Java’s “write once, run anywhere” promise is kept by the JVM. Its performance is kept by the JIT compiler. The gap between “Java is slow” (the 1998 opinion) and “Java is competitive with C++ for many workloads” (the 2013 reality, and more so now) is almost entirely the C2 compiler.

Understanding what C2 does — and when it stops doing it — matters if you’re writing performance-sensitive Java.

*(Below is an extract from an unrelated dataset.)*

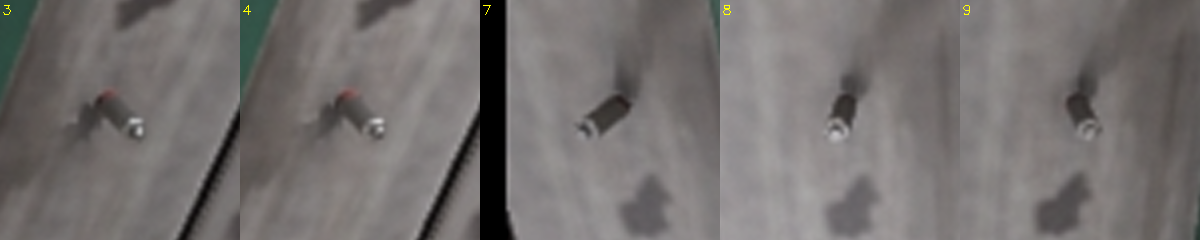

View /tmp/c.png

Interpretation → C1 → C2: The Tiered Compilation Pipeline

Your code's execution path:

Bytecode interpretation (tier 0)
    ↓ after ~2,000 invocations
C1 compilation (tier 3) — fast compile, basic optimisations
    ↓ after ~15,000 invocations (method) or ~10,000 (loop back-edge)
C2 compilation (tier 4) — slow compile, aggressive optimisations
    ↓ continuous profiling → deoptimise → recompile if needed

The thresholds are configurable (-XX:CompileThreshold) but the pattern is fixed: the JVM interprets first, collects type profiles, then compiles progressively more aggressively. This is why JVM benchmarks that don’t warm up are measuring the interpreter, not the JIT.

What C2 Actually Does

Inlining — the most important optimisation. C2 inlines small, frequently-called methods directly at the call site, eliminating the method call overhead and enabling further optimisations on the merged code.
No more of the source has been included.